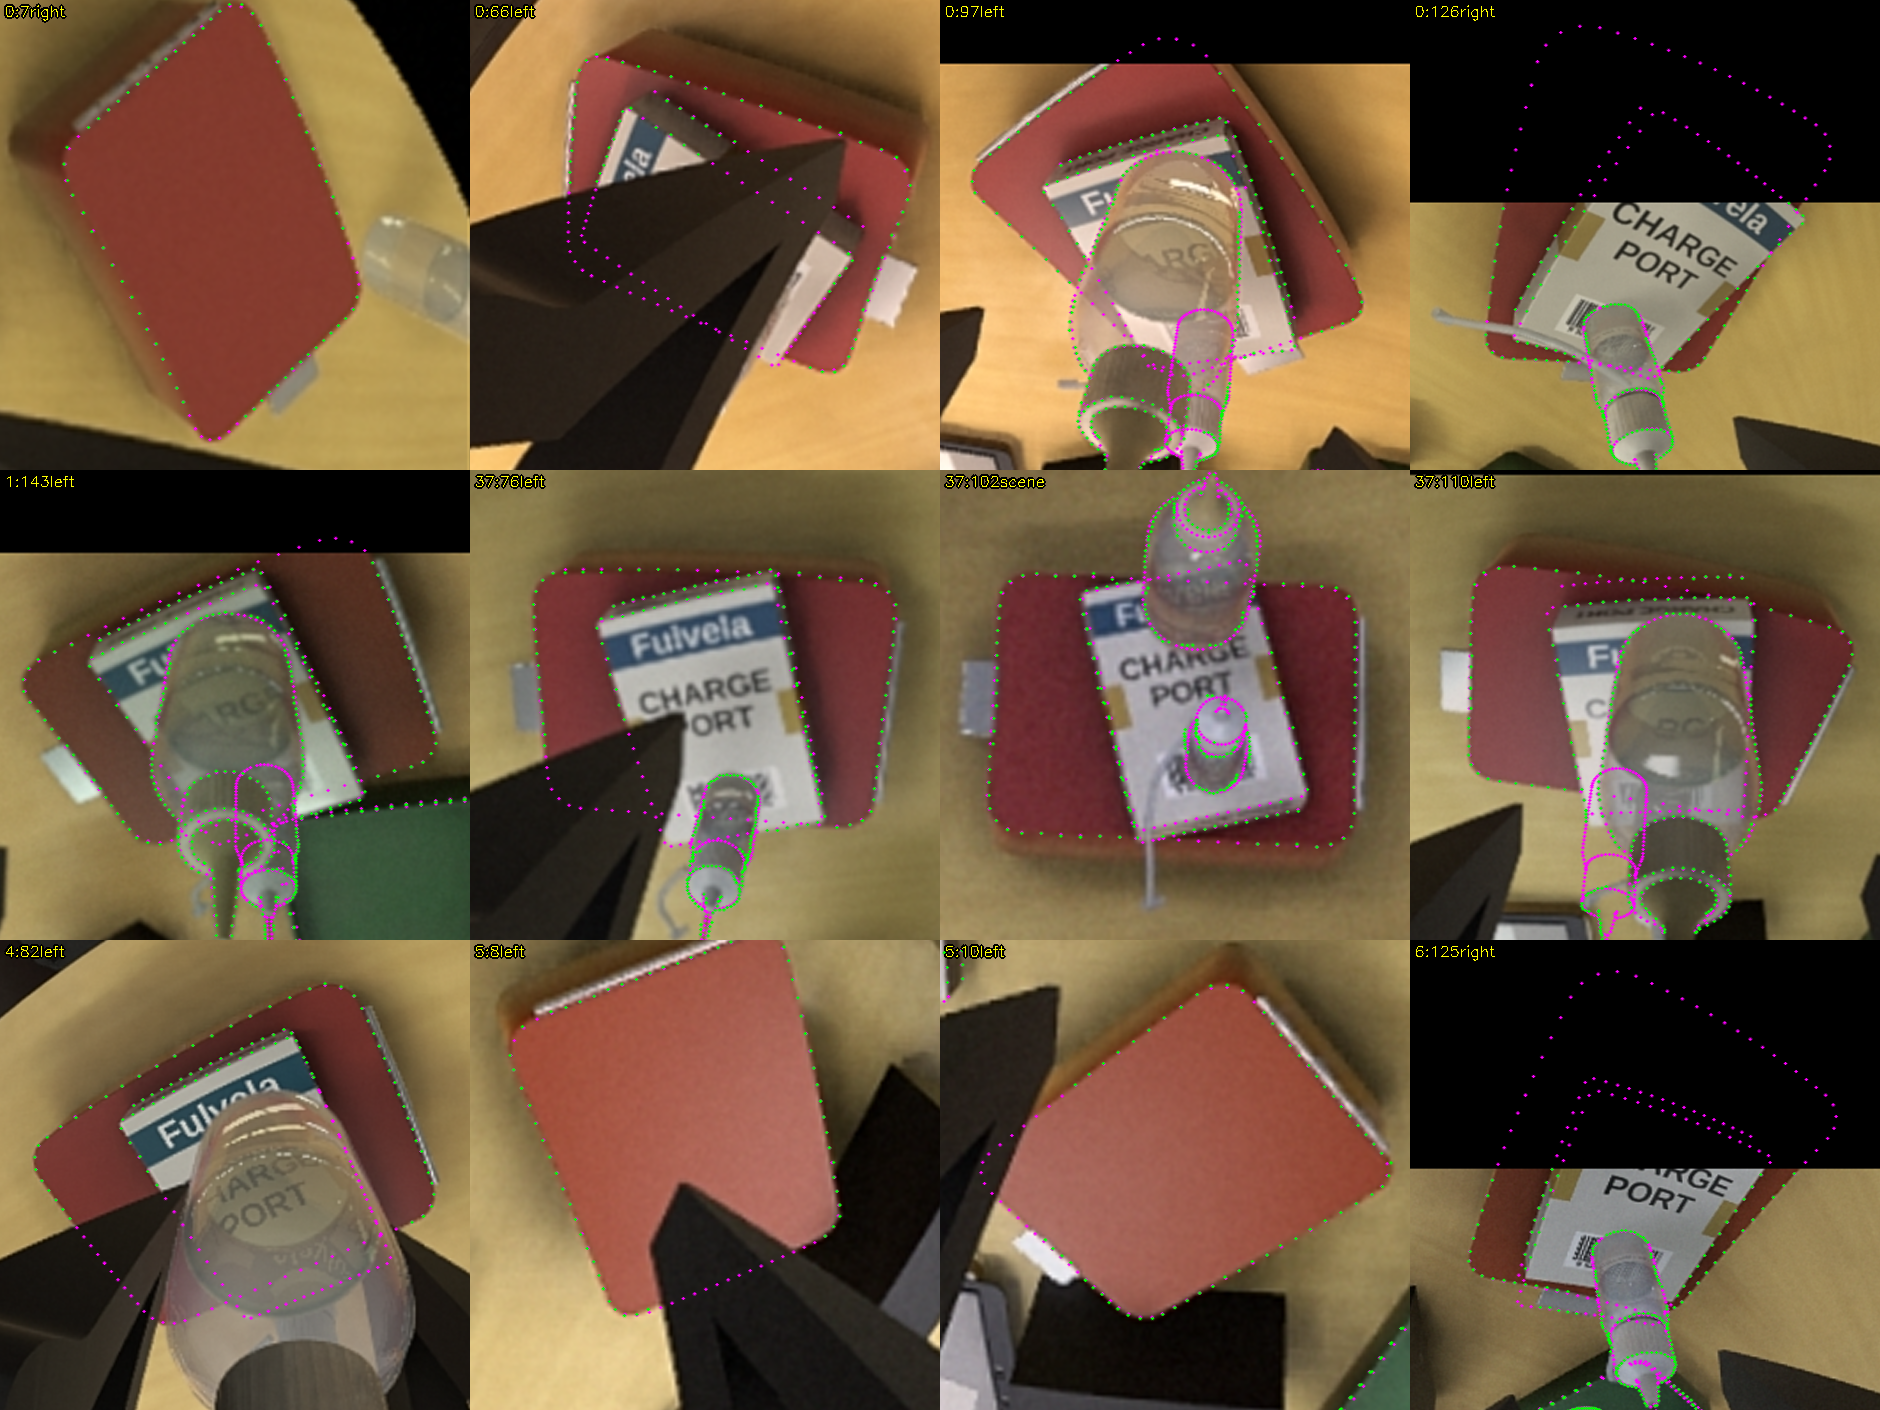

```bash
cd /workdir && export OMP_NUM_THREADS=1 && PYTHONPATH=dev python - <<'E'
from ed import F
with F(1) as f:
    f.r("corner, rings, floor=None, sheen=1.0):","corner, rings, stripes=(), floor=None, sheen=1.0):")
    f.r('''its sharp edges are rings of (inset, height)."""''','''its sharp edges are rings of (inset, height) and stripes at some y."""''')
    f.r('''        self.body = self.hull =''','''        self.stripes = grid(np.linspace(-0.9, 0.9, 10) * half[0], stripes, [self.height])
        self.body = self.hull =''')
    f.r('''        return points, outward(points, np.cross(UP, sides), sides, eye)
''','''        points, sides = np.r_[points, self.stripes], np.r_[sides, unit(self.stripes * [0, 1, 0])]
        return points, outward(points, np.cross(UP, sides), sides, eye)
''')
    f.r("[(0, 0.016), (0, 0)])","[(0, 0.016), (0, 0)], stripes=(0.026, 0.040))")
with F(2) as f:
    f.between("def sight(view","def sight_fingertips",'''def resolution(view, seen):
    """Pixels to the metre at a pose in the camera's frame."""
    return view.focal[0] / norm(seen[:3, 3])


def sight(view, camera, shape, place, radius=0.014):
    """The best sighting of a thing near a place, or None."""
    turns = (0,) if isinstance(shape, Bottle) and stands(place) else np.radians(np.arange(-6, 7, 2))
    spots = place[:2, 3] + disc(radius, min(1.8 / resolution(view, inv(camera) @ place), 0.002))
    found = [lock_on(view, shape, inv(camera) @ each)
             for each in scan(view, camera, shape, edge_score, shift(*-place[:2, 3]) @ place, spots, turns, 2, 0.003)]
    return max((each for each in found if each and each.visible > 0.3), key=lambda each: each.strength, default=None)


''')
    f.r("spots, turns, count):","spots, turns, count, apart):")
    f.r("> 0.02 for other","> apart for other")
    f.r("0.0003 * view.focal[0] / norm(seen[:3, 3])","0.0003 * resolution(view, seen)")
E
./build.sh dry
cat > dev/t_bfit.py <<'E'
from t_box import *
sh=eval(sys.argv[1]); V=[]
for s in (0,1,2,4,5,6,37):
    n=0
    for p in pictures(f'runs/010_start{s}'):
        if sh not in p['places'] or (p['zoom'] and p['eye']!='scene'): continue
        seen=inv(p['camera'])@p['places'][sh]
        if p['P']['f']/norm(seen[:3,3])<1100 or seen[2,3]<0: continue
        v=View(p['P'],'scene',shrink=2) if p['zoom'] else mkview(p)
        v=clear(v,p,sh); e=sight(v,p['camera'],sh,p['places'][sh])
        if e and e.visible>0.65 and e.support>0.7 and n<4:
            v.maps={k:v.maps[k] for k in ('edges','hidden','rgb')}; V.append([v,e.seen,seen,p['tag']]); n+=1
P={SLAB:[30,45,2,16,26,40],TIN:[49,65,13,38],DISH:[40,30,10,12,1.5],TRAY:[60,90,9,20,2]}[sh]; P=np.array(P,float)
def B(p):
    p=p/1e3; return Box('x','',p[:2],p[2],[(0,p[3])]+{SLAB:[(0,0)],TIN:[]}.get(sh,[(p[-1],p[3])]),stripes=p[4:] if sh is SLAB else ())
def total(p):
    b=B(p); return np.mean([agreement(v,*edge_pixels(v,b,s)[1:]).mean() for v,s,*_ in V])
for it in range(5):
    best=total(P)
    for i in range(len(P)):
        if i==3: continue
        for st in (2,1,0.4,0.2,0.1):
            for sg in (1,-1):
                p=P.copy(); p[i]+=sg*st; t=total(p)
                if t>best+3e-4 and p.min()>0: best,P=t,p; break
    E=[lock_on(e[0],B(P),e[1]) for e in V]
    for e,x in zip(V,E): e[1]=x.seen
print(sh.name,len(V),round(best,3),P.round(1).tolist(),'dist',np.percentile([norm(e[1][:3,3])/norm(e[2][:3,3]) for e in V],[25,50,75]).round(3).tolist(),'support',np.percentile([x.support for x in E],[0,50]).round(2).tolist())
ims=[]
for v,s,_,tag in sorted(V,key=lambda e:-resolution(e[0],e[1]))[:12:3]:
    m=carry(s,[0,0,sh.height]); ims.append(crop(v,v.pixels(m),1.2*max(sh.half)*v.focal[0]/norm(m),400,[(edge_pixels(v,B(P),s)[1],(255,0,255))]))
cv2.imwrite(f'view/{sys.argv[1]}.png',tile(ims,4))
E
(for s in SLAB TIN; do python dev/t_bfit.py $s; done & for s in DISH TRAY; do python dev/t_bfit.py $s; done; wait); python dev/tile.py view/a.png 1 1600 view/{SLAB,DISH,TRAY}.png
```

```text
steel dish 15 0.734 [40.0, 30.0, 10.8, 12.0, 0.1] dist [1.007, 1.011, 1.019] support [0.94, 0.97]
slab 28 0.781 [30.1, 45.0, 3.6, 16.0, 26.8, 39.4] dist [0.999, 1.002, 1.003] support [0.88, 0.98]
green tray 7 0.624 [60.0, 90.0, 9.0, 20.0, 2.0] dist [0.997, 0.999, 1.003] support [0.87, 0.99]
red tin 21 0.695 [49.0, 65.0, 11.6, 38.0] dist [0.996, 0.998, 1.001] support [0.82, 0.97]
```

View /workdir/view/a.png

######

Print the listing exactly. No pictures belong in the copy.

```bash
cd /workdir && export OMP_NUM_THREADS=1 && PYTHONPATH=dev python - <<'E'
from ed import F
with F(1) as f:
    f.r("corner, rings, floor=None, sheen=1.0):","corner, rings, stripes=(), floor=None, sheen=1.0):")
    f.r('''its sharp edges are rings of (inset, height)."""''','''its sharp edges are rings of (inset, height) and stripes at some y."""''')
    f.r('''        self.body = self.hull =''','''        self.stripes = grid(np.linspace(-0.9, 0.9, 10) * half[0], stripes, [self.height])
        self.body = self.hull =''')
    f.r('''        return points, outward(points, np.cross(UP, sides), sides, eye)
''','''        points, sides = np.r_[points, self.stripes], np.r_[sides, unit(self.stripes * [0, 1, 0])]
        return points, outward(points, np.cross(UP, sides), sides, eye)
''')
    f.r("[(0, 0.016), (0, 0)])","[(0, 0.016), (0, 0)], stripes=(0.026, 0.040))")
with F(2) as f:
    f.between("def sight(view","def sight_fingertips",'''def resolution(view, seen):
    """Pixels to the metre at a pose in the camera's frame."""
    return view.focal[0] / norm(seen[:3, 3])


def sight(view, camera, shape, place, radius=0.014):
    """The best sighting of a thing near a place, or None."""
    turns = (0,) if isinstance(shape, Bottle) and stands(place) else np.radians(np.arange(-6, 7, 2))
    spots = place[:2, 3] + disc(radius, min(1.8 / resolution(view, inv(camera) @ place), 0.002))
    found = [lock_on(view, shape, inv(camera) @ each)
             for each in scan(view, camera, shape, edge_score, shift(*-place[:2, 3]) @ place, spots, turns, 2, 0.003)]
    return max((each for each in found if each and each.visible > 0.3), key=lambda each: each.strength, default=None)


''')
    f.r("spots, turns, count):","spots, turns, count, apart):")
    f.r("> 0.02 for other","> apart for other")
    f.r("0.0003 * view.focal[0] / norm(seen[:3, 3])","0.0003 * resolution(view, seen)")
E
./build.sh dry
cat > dev/t_bfit.py <<'E'
from t_box import *
sh=eval(sys.argv[1]); V=[]
for s in (0,1,2,4,5,6,37):
    n=0
    for p in pictures(f'runs/010_start{s}'):
        if sh not in p['places'] or (p['zoom'] and p['eye']!='scene'): continue
        seen=inv(p['camera'])@p['places'][sh]
        if p['P']['f']/norm(seen[:3,3])<1100 or seen[2,3]<0: continue
        v=View(p['P'],'scene',shrink=2) if p['zoom'] else mkview(p)
        v=clear(v,p,sh); e=sight(v,p['camera'],sh,p['places'][sh])
        if e and e.visible>0.65 and e.support>0.7 and n<4:
            v.maps={k:v.maps[k] for k in ('edges','hidden','rgb')}; V.append([v,e.seen,seen,p['tag']]); n+=1
P={SLAB:[30,45,2,16,26,40],TIN:[49,65,13,38],DISH:[40,30,10,12,1.5],TRAY:[60,90,9,20,2]}[sh]; P=np.array(P,float)
def B(p):
    p=p/1e3; return Box('x','',p[:2],p[2],[(0,p[3])]+{SLAB:[(0,0)],TIN:[]}.get(sh,[(p[-1],p[3])]),stripes=p[4:] if sh is SLAB else ())
def total(p):
    b=B(p); return np.mean([agreement(v,*edge_pixels(v,b,s)[1:]).mean() for v,s,*_ in V])
for it in range(5):
    best=total(P)
    for i in range(len(P)):
        if i==3: continue
        for st in (2,1,0.4,0.2,0.1):
            for sg in (1,-1):
                p=P.copy(); p[i]+=sg*st; t=total(p)
                if t>best+3e-4 and p.min()>0: best,P=t,p; break
    E=[lock_on(e[0],B(P),e[1]) for e in V]
    for e,x in zip(V,E): e[1]=x.seen
print(sh.name,len(V),round(best,3),P.round(1).tolist(),'dist',np.percentile([norm(e[1][:3,3])/norm(e[2][:3,3]) for e in V],[25,50,75]).round(3).tolist(),'support',np.percentile([x.support for x in E],[0,50]).round(2).tolist())
ims=[]
for v,s,_,tag in sorted(V,key=lambda e:-resolution(e[0],e[1]))[:12:3]:
    m=carry(s,[0,0,sh.height]); ims.append(crop(v,v.pixels(m),1.2*max(sh.half)*v.focal[0]/norm(m),400,[(edge_pixels(v,B(P),s)[1],(255,0,255))]))
cv2.imwrite(f'view/{sys.argv[1]}.png',tile(ims,4))
E
(for s in SLAB TIN; do python dev/t_bfit.py $s; done & for s in DISH TRAY; do python dev/t_bfit.py $s; done; wait); python dev/tile.py view/a.png 1 1600 view/{SLAB,DISH,TRAY}.png
```

```text
steel dish 15 0.734 [40.0, 30.0, 10.8, 12.0, 0.1] dist [1.007, 1.011, 1.019] support [0.94, 0.97]
slab 28 0.781 [30.1, 45.0, 3.6, 16.0, 26.8, 39.4] dist [0.999, 1.002, 1.003] support [0.88, 0.98]
green tray 7 0.624 [60.0, 90.0, 9.0, 20.0, 2.0] dist [0.997, 0.999, 1.003] support [0.87, 0.99]
red tin 21 0.695 [49.0, 65.0, 11.6, 38.0] dist [0.996, 0.998, 1.001] support [0.82, 0.97]
```

View /workdir/view/a.png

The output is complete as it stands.